You're looking at Less Wrong's discussion board. This includes all posts, including those that haven't been promoted to the front page yet. For more information, see About Less Wrong.

ChristianKl comments on Exercise isn't necessarily good for people - Less Wrong Discussion

9 Post author: NancyLebovitz 08 June 2013 02:32PM

You are viewing a comment permalink. View the original post to see all comments and the full post content.

Comments (53)

You are viewing a single comment's thread.

Comment author: ChristianKl 09 June 2013 03:55:14PM 1 point [-]

As a general rule taking health advice from youtube video's bad.

I would doubt that the 12% adverse responders is a controlled result.

Comment author: John_D 09 June 2013 08:19:45PM 1 point [-]

"I would doubt that the 12% adverse responders is a controlled result."

Exactly, especially when you consider a study that suggests a large portion of the population changes their dietary patterns, usually for the worse, after they begin exercise. So it is possible that the adverse responders began to up their caloric and fatty intake. Hopefully they controlled for change in diet and health at baseline, but considering the rigor of most studies, I doubt it.

Source: http://well.blogs.nytimes.com/2012/04/16/does-exercise-make-you-overeat/

Comment author: NancyLebovitz 09 June 2013 09:47:28PM *  0 points [-]

Some of the results from the lecture weren't connected to eating in an obvious way. What was checked was blood pressure, VO2max, muscle growth, and blood sugar/iinsulin.

It's conceivable that the last would be affected by eating more high-glycemic food, and that muscle mass might be negatively affected if exercise was lowering some people's appetites too much.
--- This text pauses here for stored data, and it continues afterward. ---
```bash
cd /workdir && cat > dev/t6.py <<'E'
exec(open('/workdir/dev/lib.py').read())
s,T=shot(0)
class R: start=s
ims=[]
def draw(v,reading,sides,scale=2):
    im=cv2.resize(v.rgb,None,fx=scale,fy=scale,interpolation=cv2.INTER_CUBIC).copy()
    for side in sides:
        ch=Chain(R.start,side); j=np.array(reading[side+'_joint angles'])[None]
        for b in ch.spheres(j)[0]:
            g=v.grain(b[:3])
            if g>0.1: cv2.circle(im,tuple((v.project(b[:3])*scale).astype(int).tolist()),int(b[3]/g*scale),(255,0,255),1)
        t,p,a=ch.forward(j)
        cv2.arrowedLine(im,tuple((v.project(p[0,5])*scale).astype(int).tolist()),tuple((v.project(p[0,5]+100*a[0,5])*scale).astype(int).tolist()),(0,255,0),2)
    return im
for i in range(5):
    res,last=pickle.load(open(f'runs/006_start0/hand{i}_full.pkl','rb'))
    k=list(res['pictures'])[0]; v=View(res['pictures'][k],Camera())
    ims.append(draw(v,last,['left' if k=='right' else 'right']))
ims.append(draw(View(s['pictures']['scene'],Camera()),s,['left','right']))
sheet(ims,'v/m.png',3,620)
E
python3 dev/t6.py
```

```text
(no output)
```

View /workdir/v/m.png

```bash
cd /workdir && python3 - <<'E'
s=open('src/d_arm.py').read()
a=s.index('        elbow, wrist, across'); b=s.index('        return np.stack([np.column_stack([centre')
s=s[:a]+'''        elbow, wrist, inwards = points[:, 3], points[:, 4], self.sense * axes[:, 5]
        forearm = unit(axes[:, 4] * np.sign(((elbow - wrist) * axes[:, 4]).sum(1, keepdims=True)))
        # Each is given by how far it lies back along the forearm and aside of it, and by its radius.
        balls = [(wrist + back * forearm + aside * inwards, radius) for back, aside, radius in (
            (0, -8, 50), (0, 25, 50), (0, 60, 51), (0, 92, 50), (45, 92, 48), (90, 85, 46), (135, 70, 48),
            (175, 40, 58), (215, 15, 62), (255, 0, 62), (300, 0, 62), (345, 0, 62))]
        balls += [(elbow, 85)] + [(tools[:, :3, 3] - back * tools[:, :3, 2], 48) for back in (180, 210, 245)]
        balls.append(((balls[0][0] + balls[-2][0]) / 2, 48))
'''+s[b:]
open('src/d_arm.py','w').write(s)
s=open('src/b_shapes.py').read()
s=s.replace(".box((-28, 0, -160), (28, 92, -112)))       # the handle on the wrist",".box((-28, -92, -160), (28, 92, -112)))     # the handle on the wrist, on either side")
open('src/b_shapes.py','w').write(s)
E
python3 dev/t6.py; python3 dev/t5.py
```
Actually, the study you cite doesn't mention that some people ate worse food, just more, and it's merely enough that they maintained a stable weight.

Comment author: John_D 09 June 2013 10:27:10PM *  0 points [-]

I didn't say the study mentioned it, I said that dietary patterns can change due to exercise. The link didn't say what they ate or didn't to maintain their weight, and I can imagine that increasing your total calories consumed can't be completely safe even if it is just for weight maintenance. That is why researchers need to control for changes in diet, changes in overall health unrelated to exercise (people do get diseases for various reasons, as I can imagine would be common to a group of previously sedentary participants), etc., to make sure adverse health changes are directly caused by exercise itself.

Of course, without a link to the papers themselves, it is hard to say how properly controlled the experiments were.

If these variables weren't properly accounted for, then overall the data should give cause to concern, but is still inconclusive.